Over the past several years the use of technology in the running industry has become very advanced, with particular regards to footwear. While the offerings may vary from one manufacturer to another, the end product is generally the same; highly specialized running footwear, for every runner. For many runners, there are still many questions regarding how to minimize the risk of injury. Despite the onslaught of technology, in the running shoe industry, this footwear still breaks down! So, the age old question, "how often should I replace my running shoes?"
The answer is that there is no real answer. Due to a large variety of different running styles, no two shoes will wear in exactly the same way. Along with running styles, running terrain and brand can also be a factor in the way running shoes wear down. Add to that the runner's size and running frequency, and we have developed quite the multivariable equation! Just as any multivariable does, this question has several answers.
But, the real question that we should be considering is why it is important to replace running shoes in the first place? From the moment you slip on those new kicks, throughout the initial few hundred miles put on each pair of running shoes, the stability of the shoe starts to break down. As the shoe breaks down, it is not capable of absorbing the impact the way it was when first purchased. Rather than acting as a protective measure, the shoe allows this impact to be delivered to the joints in your feet, ankles, knees and back. In the end, allowing your body to become accustomed to this protective measure, and then essentially taking it away can result in injury.

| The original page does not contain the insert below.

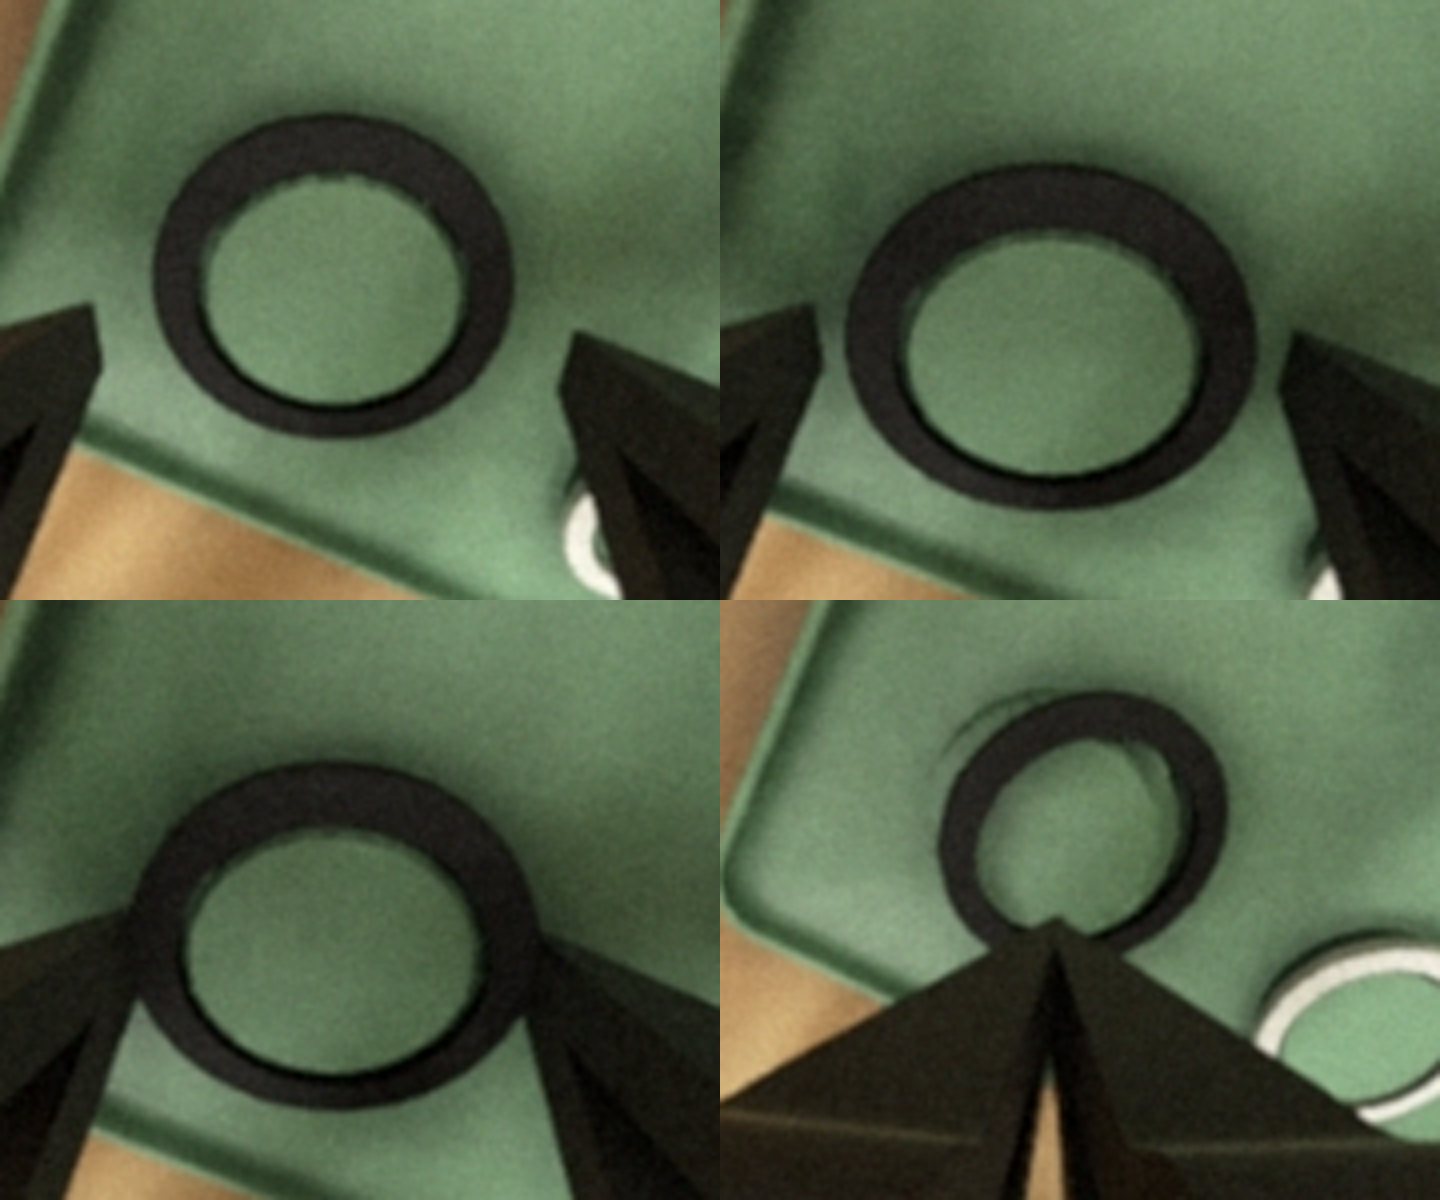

So, how do you avoid this? To begin with, you need to track the lifetime of your shoe. This is typically measured by the number of miles logged in the shoes. The average mileage per shoe is typically between 350 and 550 miles. Lighter runners generally get a longer lifespan out of their shoes, while heavier runners are typically forced to change their shoes more frequently, closer to 350 miles. Runners who run less frequently, or rotate shoes, often enjoy a longer lifespan, as the shoe is more able to "heal", after each run. Much of what goes into a shoe's construction is blown rubber. When we run, it compresses the rubber. When we are not wearing them, the shoe attempts to heal, as the rubber expands back towards its natural state. The more worn that a shoe becomes, the less able it is to return to that initial state.
Along with mileage, you can also look for visual signs of wear and breakdown. If you've purchased a pair of running shoes in the past, you'll know what the bottom of a new pair of shoes looks like; they're clean, they have good tread, and when put on a table, they sit flat. One easy way to see the general wear on a pair of running shoes is by placing the shoes on a table. If there is a part of the shoe that isn't touching the surface but was when you first purchased the shoe, chances are, it may be approaching the time for a new pair.
Unfortunately, not all signs of wear on the shoes are visual from the exterior. It is possible that the internal sole of the shoe will break down before you are able to see any external signs of wear and tear. It is important to take the soles of the running shoe out, from time to time, and see how they look. Or, always keep a new pair of the same shoes around the house. If you think your shoes might be worn out, try on the new pair, and see if they feel more supportive. Finally, how do the shoes feel to YOU, on YOUR feet? All athletes needs to learn that the most important indicator for working out is their own perception. If you are a runner who is lucky enough to avoid injury, but are starting to feel more sore than normal, or your joints are beginning to hurt, chances are, its time to replace your existing shoes.
As eluded to earlier, a great way to help prolong the life of a pair of new running shoes, is to rotate between two separate pairs. While not the cheapest option, initially, this route will ultimately help prolong the lifetime of each pair of shoes thus helping you save some money and also stay injury free.
As a final note, remember that it is always important to listen to your body and be aware of the signs of wear and tear of the products you use as you pursue your love of running. Running is much more enjoyable when you are pain free and can purely enjoy the act of the sport.